Question

Perform the indicated operation(s) and write the resulting polynomial in standard form.\(\left(15 x^{2}-6\right)-\left(-8 x^{3}-14 x^{2}-17\right)\)

Short answer

The resulting polynomial is \(8x^3 + 29x^2 +11\).

Step-by-step solution

Simplify the polynomials

The polynomials \(\left(15 x^{2}-6\right)\) and \(\left(-8 x^{3}-14 x^{2}-17\right)\) are already simplified.

Subtract the second polynomial from the first

Following the order of operations, start by subtracting each term of \(\left(-8 x^{3}-14 x^{2}-17\right)\) from \(\left(15 x^{2}-6\right)\): \((15x^2 - 6) - (-8x^3 -14x^2 -17) = 15x^2 - 6 + 8x^3 +14x^2 +17.\) Result will be \(8x^3 + 29x^2 +11\). Here, the parentheses around both polynomials have been removed, and the property of subtraction that a minus a negative equals a positive is used (subtracting a negative is the same as adding a positive).

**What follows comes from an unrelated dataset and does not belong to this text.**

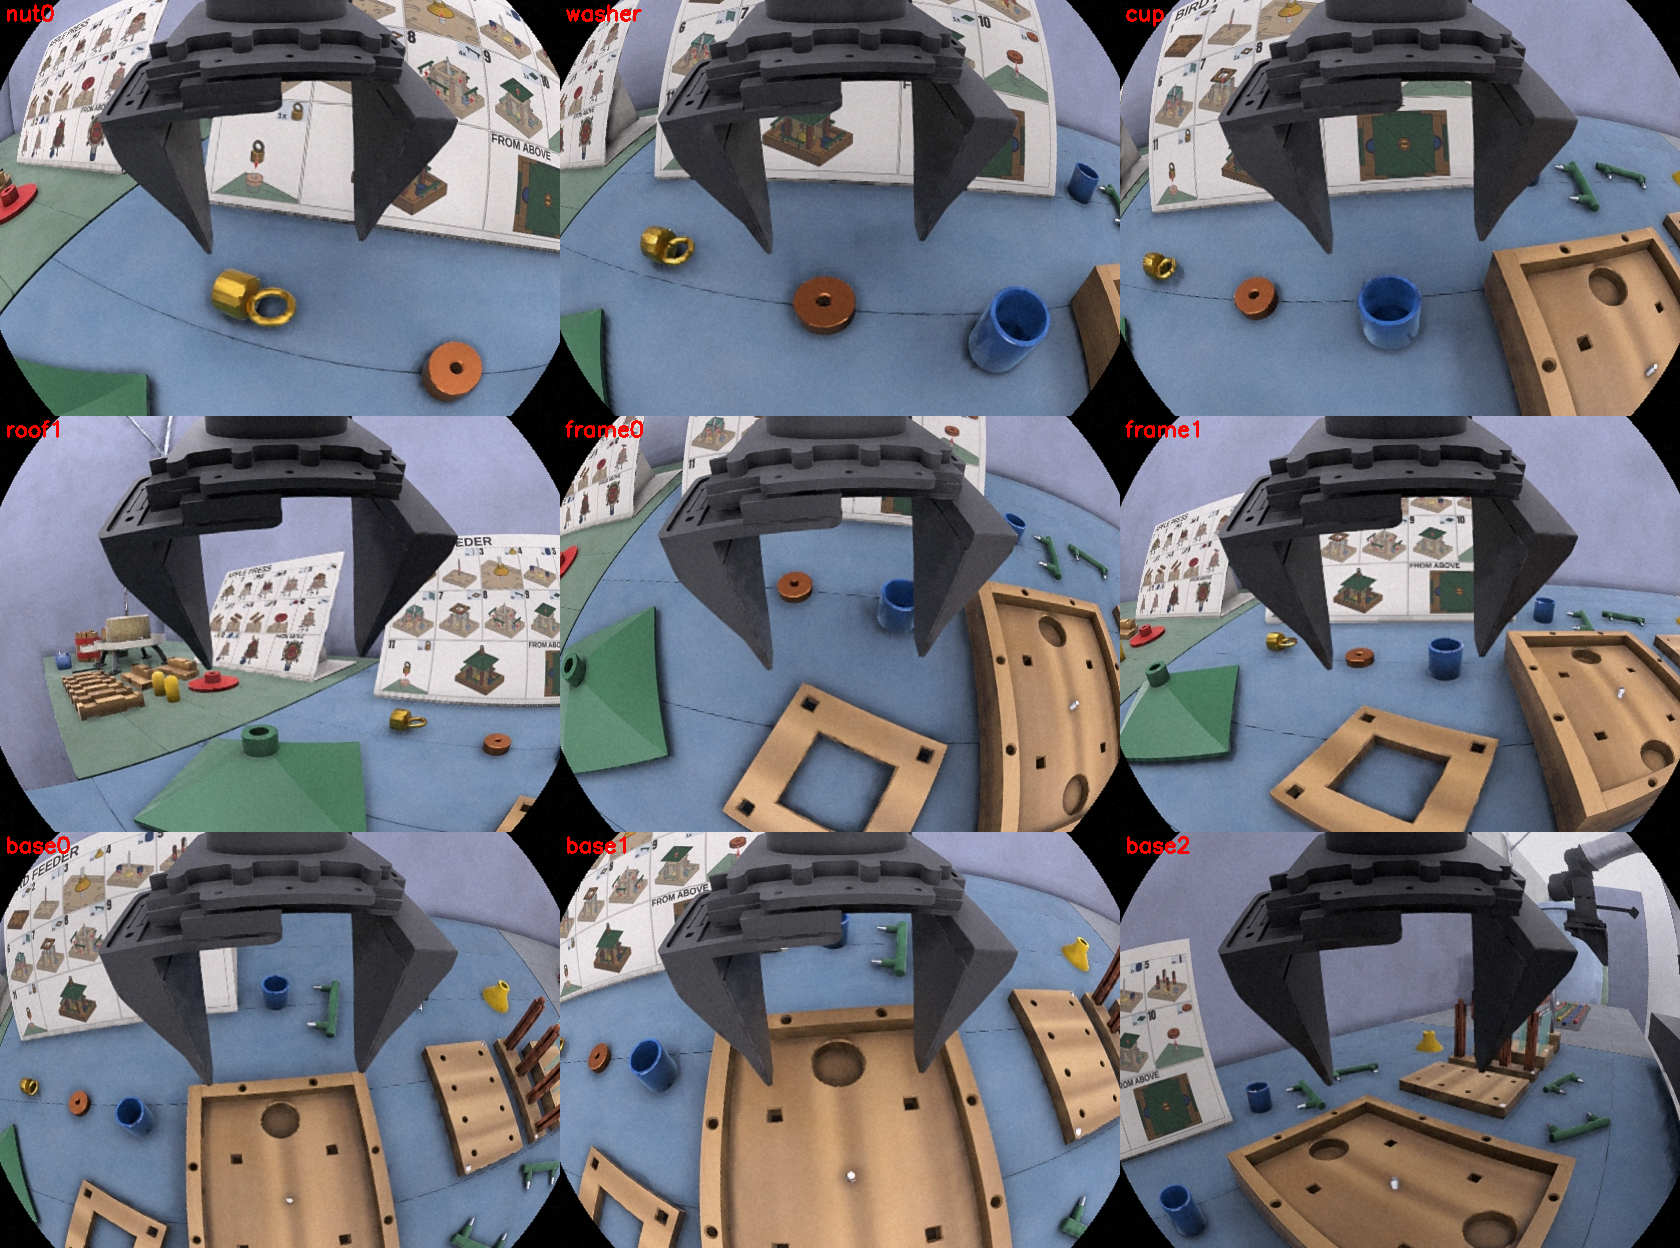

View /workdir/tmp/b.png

Rearrange the polynomial in a standard form

The standard form for writing a polynomial is to put the terms with the highest degree first. Therefore, re-arrange \(8x^3 + 29x^2 +11\) to match this format. The polynomial already is in standard form.

Solution

The resulting polynomial in standard form after the operation is completed is \(8x^3 + 29x^2 +11\).

Key concepts

Standard Form of Polynomials

When working with polynomials, it's essential to understand the concept of writing them in standard form. The standard form of a polynomial means arranging the terms in order from the highest degree to the lowest degree. The degree of a term is determined by the exponent on its variable. For example, in the polynomial \(8x^3 + 29x^2 + 11\), each term should appear in order based on the exponent or power of \(x\). This organization helps in easily identifying the leading term the coefficient with the highest power, which in this case is \(8x^3\).

• Ensure each term is written in descending order of exponents.
• Identify the leading term which has the highest exponent.
• The constant term (without a variable) is typically placed last.

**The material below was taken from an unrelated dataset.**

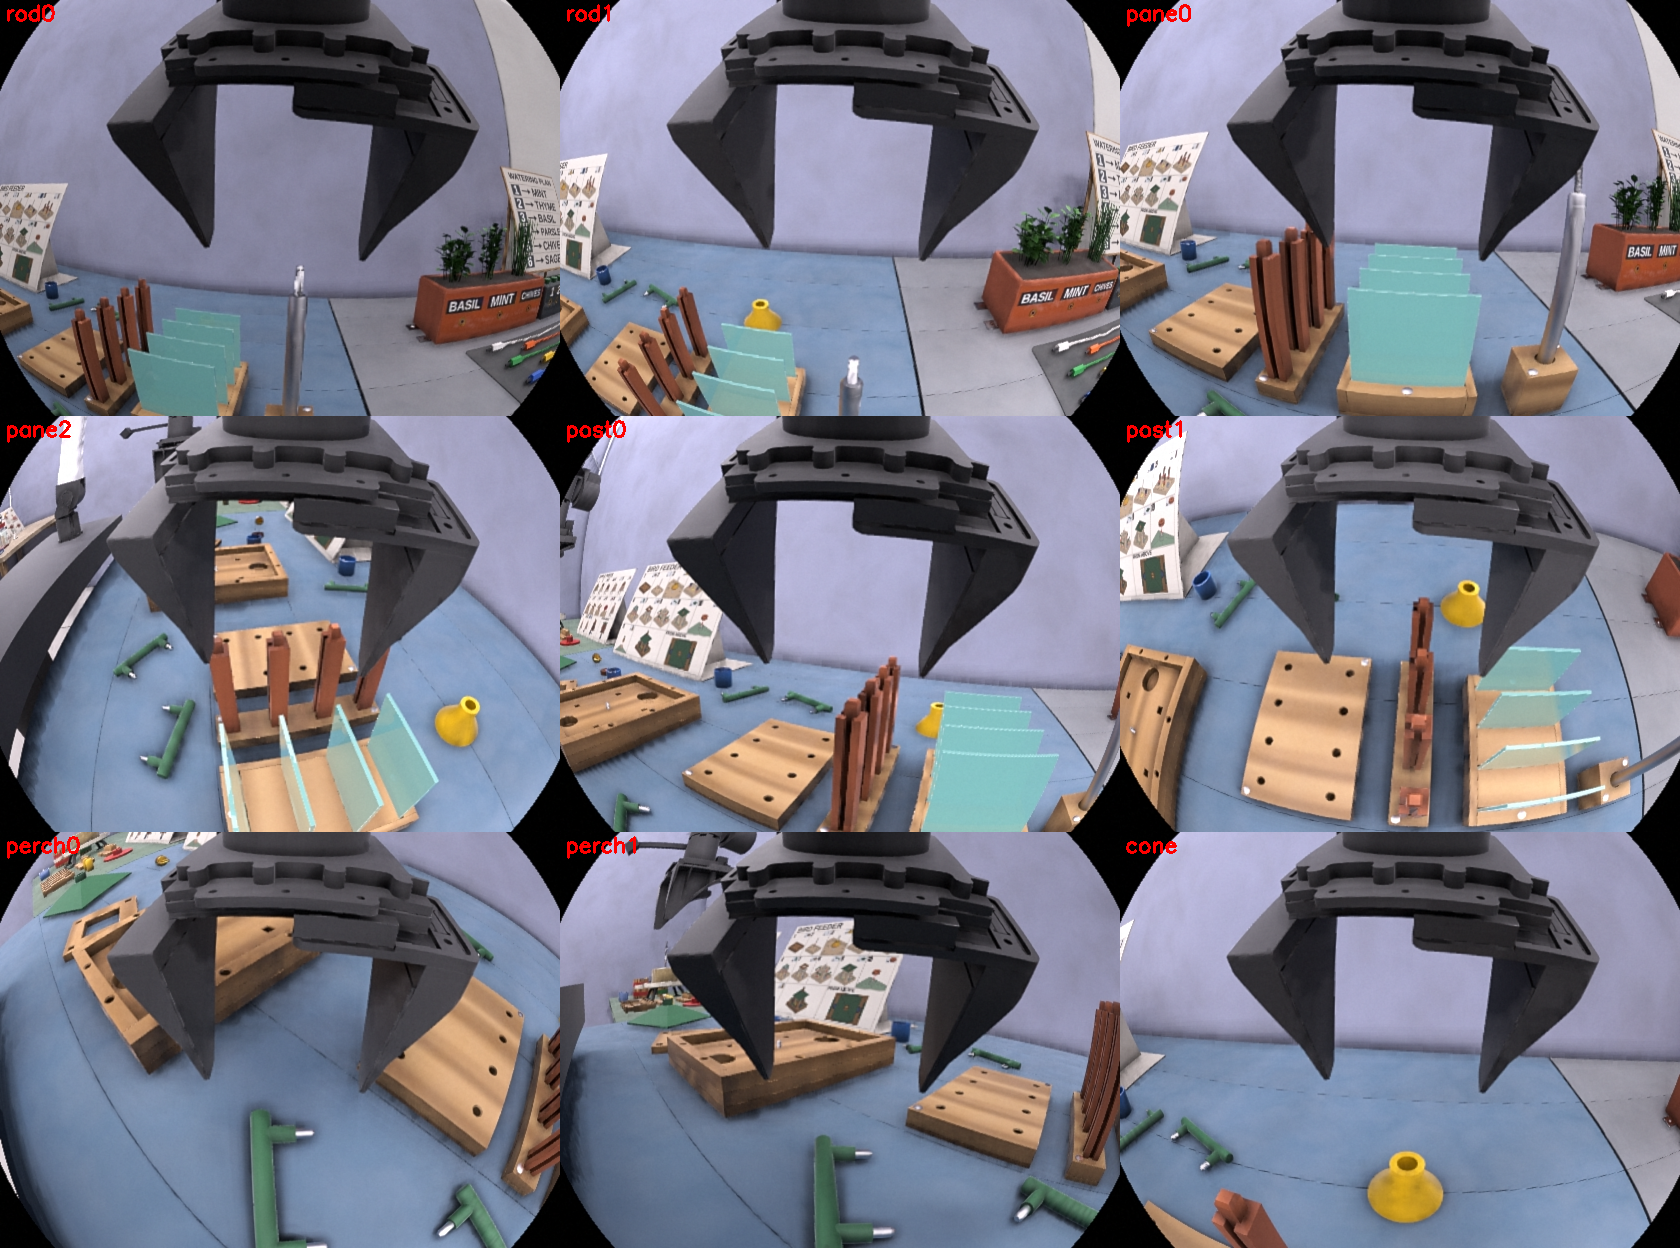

Knowing the standard form makes it easier to work with polynomials since operations like addition, subtraction, and multiplication will result in polynomials that align with this structure.

Subtraction of Polynomials

Subtracting polynomials might appear complicated at first, but it's a straightforward process once you break it down. To subtract one polynomial from another, each term of the polynomial being subtracted is changed from a positive to negative (or vice versa). This process is often simplified by removing parentheses and changing the signs. In our example, we have the polynomials \((15x^2 - 6)\) and \((-8x^3 -14x^2 -17)\). When subtracting these, you change the sign of each term in the second polynomial:

• \(15x^2 - 6 - (-8x^3 -14x^2 -17)\)
• Becomes \(15x^2 - 6 + 8x^3 + 14x^2 + 17\)
• Which results in \(8x^3 + 29x^2 + 11\)

The minus turns any negative into a positive, which can simplify calculations significantly. Subtraction can best be viewed as adding the opposite of the second polynomial.

Polynomial Simplification

Simplifying polynomials involves combining like terms to reduce the polynomial to its simplest form. This is especially useful after performing operations such as addition or subtraction. In the subtraction process shown earlier, once the signs have been changed and all terms are aligned, you simply add terms that are similar.

• Terms are alike if they have the same variables raised to the same power.
• In the example, \(15x^2 + 14x^2\) are combined because they have the same \(x^2\).
• The resulting polynomial is \(8x^3 + 29x^2 + 11\) after simplification.

By ensuring each type of term is combined, you end up with the polynomial in its most efficient expression. Simplifying makes it easier to identify the nature of the polynomial and perform further algebraic operations if needed.